Guinot dénonce « des actes d’espionnage »


Cette première décision de justice survient après six années de procédure. En 2012, le président des instituts de beauté Guinot-Mary Cohr, Jean-Daniel Mondin, reçoit une offre de L’Oréal. Le groupe propose de racheter l’entreprise Guinot pour 218 millions d’euros. L’Oréal aurait négocié cette acquisition entre 2007 et 2013, selon Guinot. En vain, Jean-Daniel Mondin ne souhaite pas vendre.

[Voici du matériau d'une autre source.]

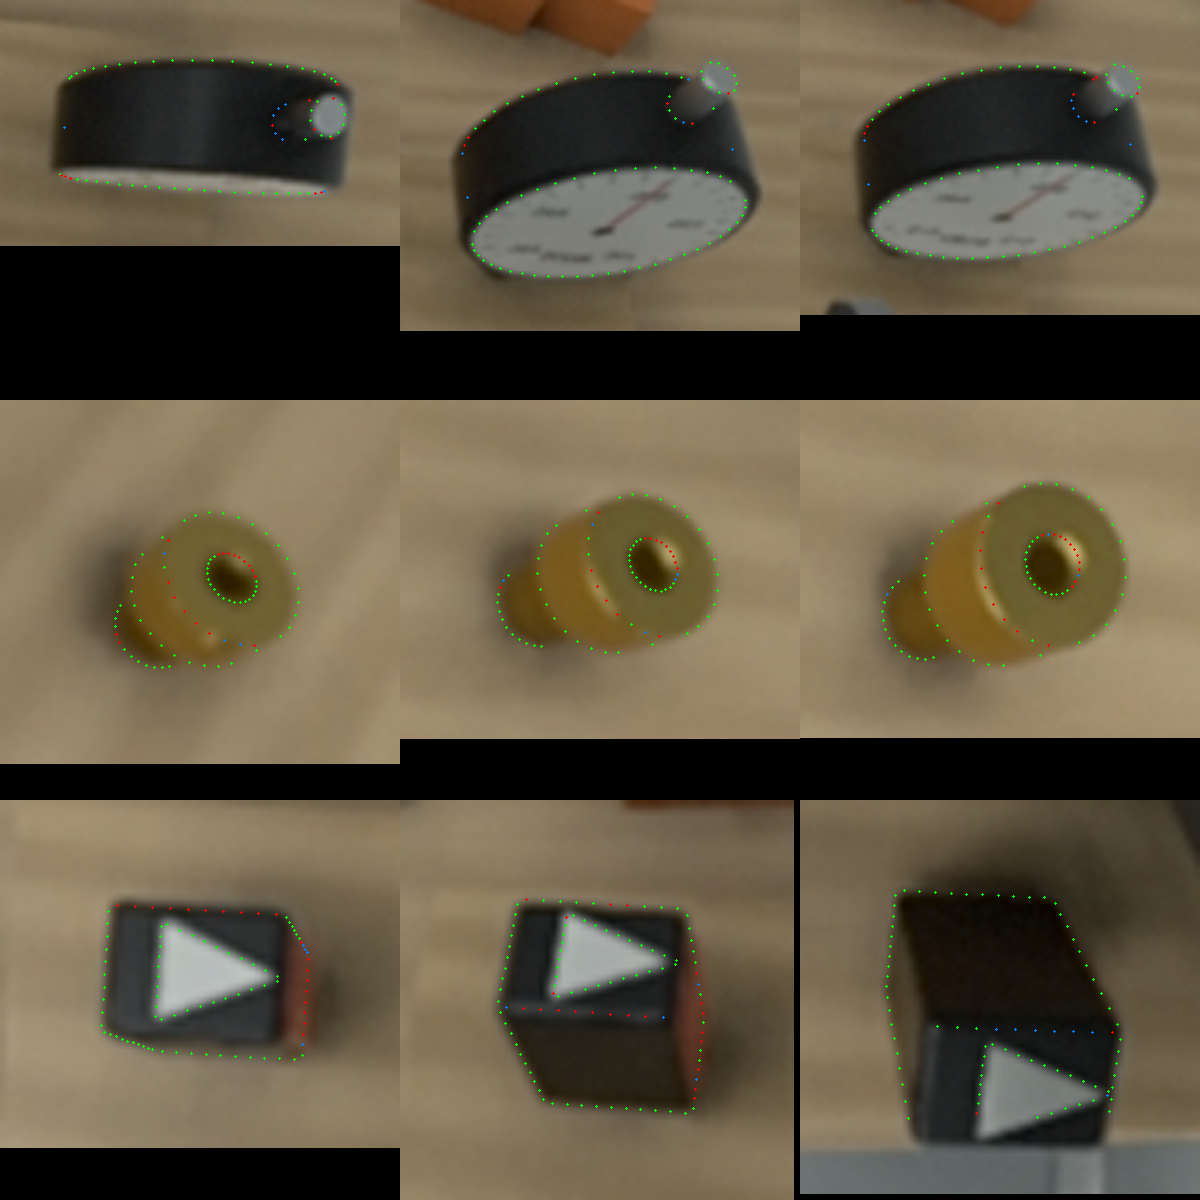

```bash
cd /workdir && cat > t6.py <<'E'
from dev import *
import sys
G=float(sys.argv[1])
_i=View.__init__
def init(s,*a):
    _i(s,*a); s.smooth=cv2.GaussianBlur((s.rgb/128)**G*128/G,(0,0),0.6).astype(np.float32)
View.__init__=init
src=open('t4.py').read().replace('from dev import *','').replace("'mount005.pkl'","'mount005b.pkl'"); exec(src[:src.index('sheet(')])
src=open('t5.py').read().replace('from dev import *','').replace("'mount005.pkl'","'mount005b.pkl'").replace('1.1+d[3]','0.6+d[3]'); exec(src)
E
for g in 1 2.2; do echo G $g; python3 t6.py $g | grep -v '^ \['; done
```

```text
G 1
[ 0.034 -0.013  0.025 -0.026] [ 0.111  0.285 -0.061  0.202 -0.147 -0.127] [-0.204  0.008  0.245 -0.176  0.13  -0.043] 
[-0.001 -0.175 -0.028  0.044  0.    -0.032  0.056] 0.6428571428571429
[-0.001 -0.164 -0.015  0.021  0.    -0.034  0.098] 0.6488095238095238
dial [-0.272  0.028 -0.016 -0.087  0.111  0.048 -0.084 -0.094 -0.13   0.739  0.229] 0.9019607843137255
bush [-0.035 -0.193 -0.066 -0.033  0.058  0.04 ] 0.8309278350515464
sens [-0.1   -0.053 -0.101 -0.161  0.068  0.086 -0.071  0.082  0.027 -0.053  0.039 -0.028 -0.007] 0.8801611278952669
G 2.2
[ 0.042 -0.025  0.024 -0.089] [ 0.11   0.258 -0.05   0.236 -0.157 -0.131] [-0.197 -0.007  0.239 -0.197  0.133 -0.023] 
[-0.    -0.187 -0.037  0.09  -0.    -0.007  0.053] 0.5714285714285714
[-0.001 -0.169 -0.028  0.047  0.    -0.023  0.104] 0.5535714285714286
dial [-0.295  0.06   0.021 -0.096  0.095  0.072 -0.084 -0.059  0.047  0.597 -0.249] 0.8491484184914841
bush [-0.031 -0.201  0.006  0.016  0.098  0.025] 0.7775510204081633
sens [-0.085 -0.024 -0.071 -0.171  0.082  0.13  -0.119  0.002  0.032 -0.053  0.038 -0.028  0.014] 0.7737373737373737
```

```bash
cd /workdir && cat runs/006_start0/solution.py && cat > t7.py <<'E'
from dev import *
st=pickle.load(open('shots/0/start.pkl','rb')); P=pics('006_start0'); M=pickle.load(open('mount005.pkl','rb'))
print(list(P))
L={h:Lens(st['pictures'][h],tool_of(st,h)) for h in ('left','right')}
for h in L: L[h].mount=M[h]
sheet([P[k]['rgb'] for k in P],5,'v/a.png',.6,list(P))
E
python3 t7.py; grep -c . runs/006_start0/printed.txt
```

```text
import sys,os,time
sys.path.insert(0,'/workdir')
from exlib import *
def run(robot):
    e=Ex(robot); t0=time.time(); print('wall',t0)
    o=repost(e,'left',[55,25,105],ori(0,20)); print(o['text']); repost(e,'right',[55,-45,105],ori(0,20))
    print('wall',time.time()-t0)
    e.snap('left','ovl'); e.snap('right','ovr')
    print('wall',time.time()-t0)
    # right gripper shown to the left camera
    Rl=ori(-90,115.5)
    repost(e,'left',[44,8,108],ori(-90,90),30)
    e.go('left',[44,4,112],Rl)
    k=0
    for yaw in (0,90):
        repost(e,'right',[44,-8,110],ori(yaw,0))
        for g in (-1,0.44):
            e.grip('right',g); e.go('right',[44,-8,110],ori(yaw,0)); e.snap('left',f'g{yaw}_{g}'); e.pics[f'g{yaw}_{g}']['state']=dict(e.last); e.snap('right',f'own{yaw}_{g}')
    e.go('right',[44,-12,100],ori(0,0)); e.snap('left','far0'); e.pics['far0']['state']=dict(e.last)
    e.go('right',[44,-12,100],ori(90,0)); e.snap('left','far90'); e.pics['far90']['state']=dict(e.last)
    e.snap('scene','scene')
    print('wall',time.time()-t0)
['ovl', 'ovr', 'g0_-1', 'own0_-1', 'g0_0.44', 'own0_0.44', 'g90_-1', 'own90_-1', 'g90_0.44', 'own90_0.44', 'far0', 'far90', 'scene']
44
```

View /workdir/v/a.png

Le groupe de cosmétique étudie alors le modèle économique de Guinot mais n’a pas accès aux secrets des traitements mis au point par l’entreprise. C’est pour les acquérir, affirme Guinot devant le tribunal, que L’Oréal a lancé une étude « auprès des esthéticiennes et des consommatrices ». Il s’agit de comprendre les méthodes de soins Guinot, sans faire état de l’identité du groupe qui mène l’étude, en « trompant » ainsi les personnes questionnées. Une saisie de pièces chez L’Oréal aurait confirmé cette intention. « L’Oréal a violé le secret des affaires et mis en œuvre des actes d’espionnage, critère aggravant de concurrence déloyale », dénonçait l’institut.

Auprès de Challenges, Jean-Daniel Mondin, qui raconte les innombrables épisodes de l’affaire, dénonce « des gens très policés, très politiquement corrects qui commettent des choses invraisemblables ». « L’Oréal s’autodécerne des grands prix d’éthique mais au moment où l’on parle de coopération entre les PME et les multinationales, il me paraît incompréhensible qu’une société puisse en espionner une autre après avoir échoué à l’acheter.